Ne consegue che nemmeno l’ex Roma Umar Sadiq, stella e capocannoniere della squadra nelle due stagioni disputate in Andalusia, può essere considerato incedibile. Nel club dello sceicco che vuole fare soldi “tutti hanno un costo”, dice El Assy. Che ai tifosi non promette di lottare con Madrid e Barcellona, né di arrivare in Europa molto presto (“per quello serviranno tre, quattro anni, se tutto va bene”), ma “di non scendere mai più di categoria”.
Anche per quello, però, servono gli investimenti, e magari anche i grandi nomi, di quelli che scaldano le piazze. Che sia il momento di alzare il telefono e anticipare i tempi con quel Leo Messi, tanto amico dello sceicco? El Assy se la ride, ma non esclude nulla. “La nostra passione rimarrà cercare talenti, vederli crescere e venderli, che è una buona passione anche per le nostre finanze. Però, certo, se avremo la possibilità di prendere Messi io sarò contento”.
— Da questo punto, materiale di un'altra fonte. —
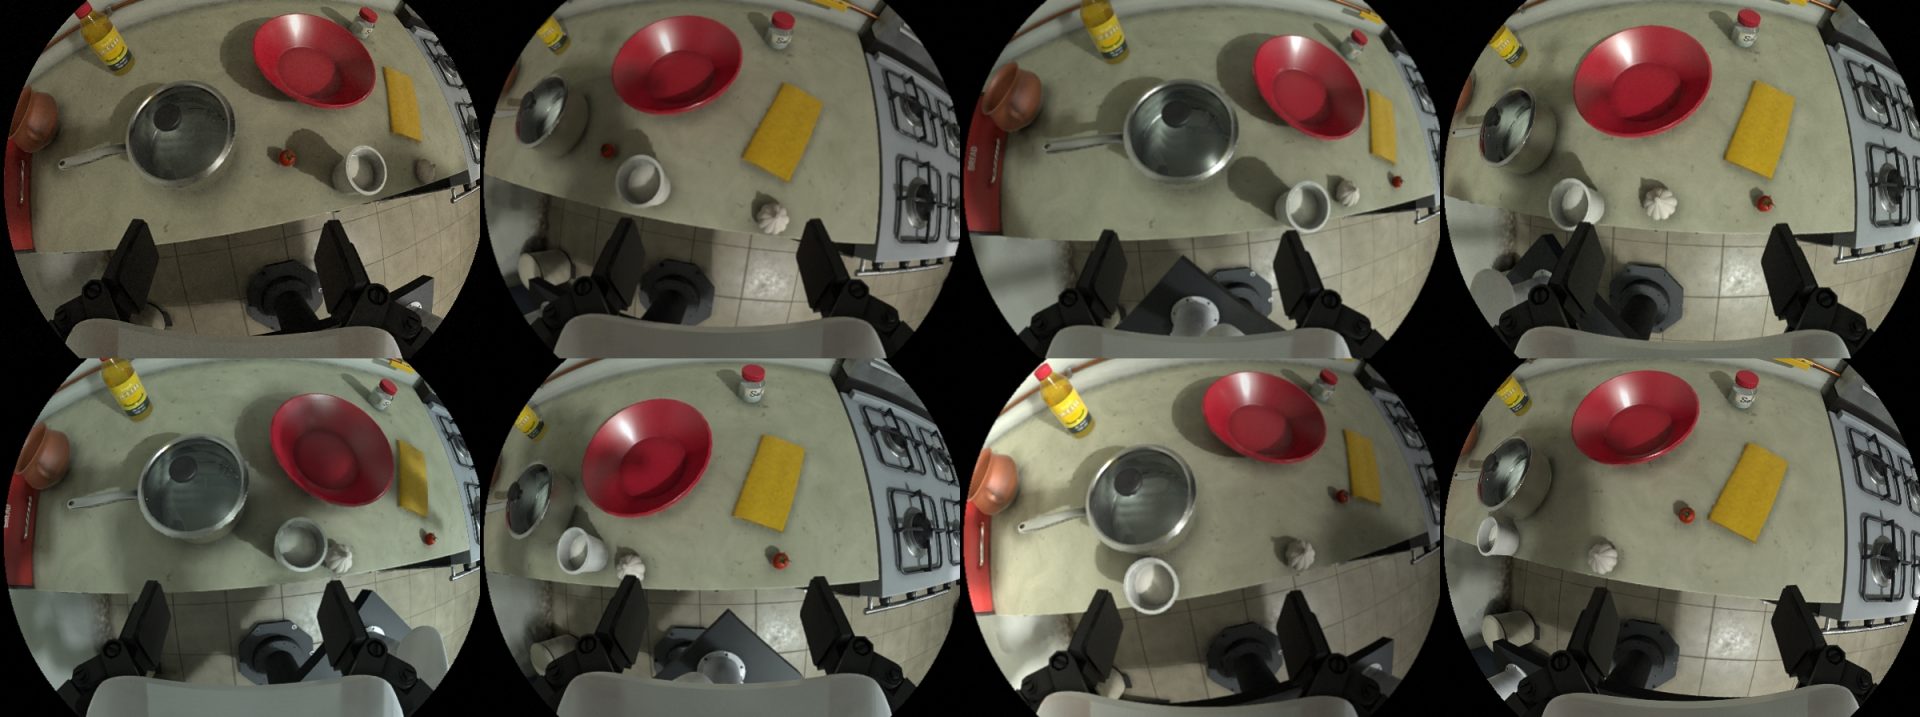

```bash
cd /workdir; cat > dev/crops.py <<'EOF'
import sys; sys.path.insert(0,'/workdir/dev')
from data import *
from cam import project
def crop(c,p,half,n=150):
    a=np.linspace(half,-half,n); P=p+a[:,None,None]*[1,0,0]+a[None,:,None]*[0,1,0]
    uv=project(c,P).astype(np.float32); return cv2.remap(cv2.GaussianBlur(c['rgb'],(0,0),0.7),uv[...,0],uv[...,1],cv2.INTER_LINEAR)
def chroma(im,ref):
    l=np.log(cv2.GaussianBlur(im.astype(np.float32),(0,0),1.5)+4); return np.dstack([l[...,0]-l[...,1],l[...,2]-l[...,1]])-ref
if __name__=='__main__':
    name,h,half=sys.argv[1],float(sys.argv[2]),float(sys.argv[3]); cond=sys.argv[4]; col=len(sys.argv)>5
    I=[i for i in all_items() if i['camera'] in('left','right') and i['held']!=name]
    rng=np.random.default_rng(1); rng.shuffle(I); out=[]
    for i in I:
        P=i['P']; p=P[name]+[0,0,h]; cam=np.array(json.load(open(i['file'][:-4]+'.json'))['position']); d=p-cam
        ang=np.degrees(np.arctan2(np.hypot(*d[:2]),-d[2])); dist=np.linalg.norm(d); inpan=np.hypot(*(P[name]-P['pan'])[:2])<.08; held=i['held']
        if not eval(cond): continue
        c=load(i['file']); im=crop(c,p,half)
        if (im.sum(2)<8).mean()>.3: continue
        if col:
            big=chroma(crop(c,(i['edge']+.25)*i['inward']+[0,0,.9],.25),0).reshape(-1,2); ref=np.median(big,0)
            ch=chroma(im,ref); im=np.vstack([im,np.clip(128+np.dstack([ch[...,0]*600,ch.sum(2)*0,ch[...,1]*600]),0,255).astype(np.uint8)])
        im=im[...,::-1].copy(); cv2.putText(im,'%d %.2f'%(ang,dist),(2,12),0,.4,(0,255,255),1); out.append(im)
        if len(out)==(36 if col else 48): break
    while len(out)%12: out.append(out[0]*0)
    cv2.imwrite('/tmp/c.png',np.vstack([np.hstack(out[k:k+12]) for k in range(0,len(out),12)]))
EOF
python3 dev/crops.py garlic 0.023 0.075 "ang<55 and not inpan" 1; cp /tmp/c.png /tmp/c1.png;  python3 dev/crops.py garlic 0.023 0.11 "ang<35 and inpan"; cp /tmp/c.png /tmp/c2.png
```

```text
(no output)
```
L’arrivo di una stella ad Almería, dunque, rimane appeso alla volontà del presidente di uscire dai binari di un progetto più rigido di quanto suggerivano le fantasie della prima ora. Non è una sorpresa, in realtà: l’aveva detto lo stesso El Assy, al suo arrivo, che “non è un idiota venuto qui a buttare denaro”.
Nel mentre, però, la gente sembra già felice così. “Quello che sta succedendo quest’anno non si è mai visto prima”, dice un tifoso. In effetti, 22 giornate passate in cima alla classifica non erano mai capitate in tutta la storia del club. “Dicevano che non abbiamo tifosi, guarda qua”, fa un altro mostrando il flusso della gente che affolla lo stadio. “È da tantissimi anni che non era così pieno. Noi giocatori ci sentiamo davvero di poter fare cose grandissime in questo ambiente”, aggiunge il terzino Alejandro Pozo.
Oggi i biancorossi allo stadio sono 15.000, presto potranno entrarne 25.000, quando la società avrà completato gli ambiziosi piani di ristrutturazione dell’impianto. Una capienza non scontata per una cittadina di 200.000 abitanti. Che dopo lo scetticismo iniziale sono perdutamente innamorati di Turki, forse il primo sceicco nella storia che vuole trionfare nel calcio “senza mettere un euro”, di certo il primo che può permettersi di dare una testata a Zidane e farla franca.